Mint Chocolate Leprechaun Cake

Makes one super thick 9" round layer (which I strongly recommend) OR three 8" round layers

  • 4 large eggs, whole
  • 2 egg yolks
  • 2 tsp. vanilla extract
  • 1-1/4 c. buttermilk
  • 3 c. flour
  • 2 c. sugar
  • 4-1/2 tsp. baking powder
  • 1/2 tsp. salt
  • 1 c. unsalted butter, softened
  • 5 T. dark cocoa powder
  • 1 tsp. mint extract
  • green gel food coloring
  • edible gold pearl dust
Line cake pan(s) with parchment paper and set aside. Preheat oven to 325 F if using 9x3" round cake pan or 350 F if using 8x1" round cake pans. 

In medium bowl, whisk together eggs, yolks, vanilla and 1/4 c. buttermilk. Set aside. In large mixing bowl, whisk together flour, sugar, powder and salt. Add remaining buttermilk and butter; beat on low speed until combined then increase speed to medium and beat until fluffy, about 2 minutes. 

Add egg mixture in about three additions and continue beating until just combined, scraping sides of bowl as needed. Divide batter in half. Add cocoa to half the batter and stir until evenly distributed. Add mint extract and food coloring (I used about 1 tsp) to the other half of the batter and stir to combine. 

Starting with chocolate, pour about 1/2 c. batter into center of pan, then pour 1/2 c. mint batter directly in center of chocolate to create a second layer. Continue alternating batters, always pouring in center of pan, allowing a few seconds between each addition for batter to start spreading (by itself, don't you dare spread it out with your cute little spatula!) towards edges of pan. Once your pan(s) are filled, bake 9" layer for 65-75 minutes or bake 8" layers for 28-32 minutes. 

Whipped Vanilla Buttercream
Makes enough to frost top and sides of 9" layer cake, you might want to double it if you are filling and frosting three 8" layers instead.
  • 3-1/2 c. powdered sugar
  • 1/4 c. unsalted butter, softened
  • 1 tsp. vanilla extract
  • 1/4 tsp. salt
  • 3-5 T. milk
Combine sugar, butter, vanilla and salt in large mixing bowl and beat on low until just combined, adding milk one tablespoon at a time until the right consistency. You want this stuff to be able to hold a peak and not just run right off the cake. Increase speed to medium-high and whip until light and fluffy, about 5 minutes. 
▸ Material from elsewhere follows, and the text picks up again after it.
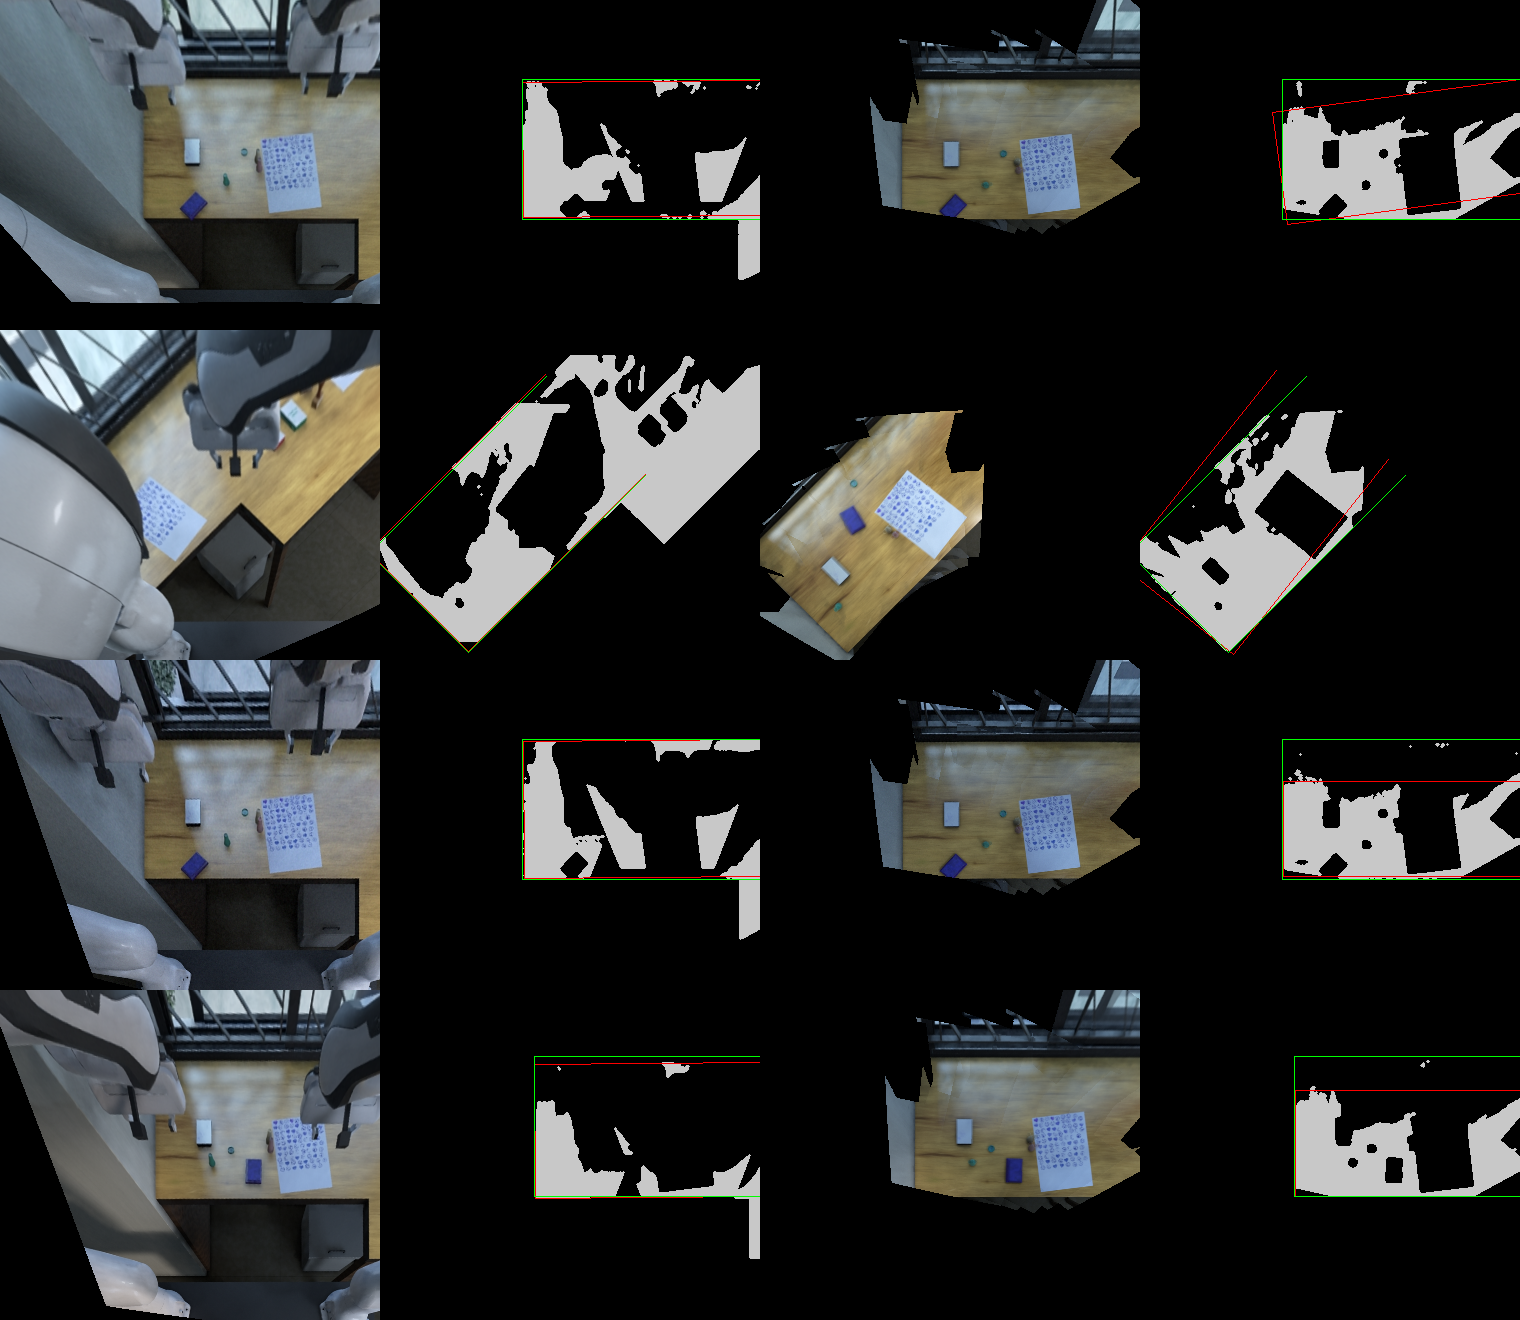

Semisweet Chocolate Ganache
Makes about 1 cup, just enough to smother the top of this cake!
  • 3/4 c. semisweet chocolate chips
  • 2/3 c. heavy whipping cream
Place chocolate in small bowl and set aside. Heat cream on stovetop until just frothy and steaming. Remove from heat before it boils and pour over chocolate. Allow mixture to sit about 2 minutes and then whisk until smooth. Allow ganache to cool to room temperature and thicken just enough to coat a spoon. 


To Assemble the Goodness

When cake is completely cool, spread a nice thick coating of frosting and allow to set about 15 minutes in refrigerator. Pour ganache in center of cake and spread over surface, allowing it to drip down over edges. 


Sprinkle gold dust over surface of cake and enjoy!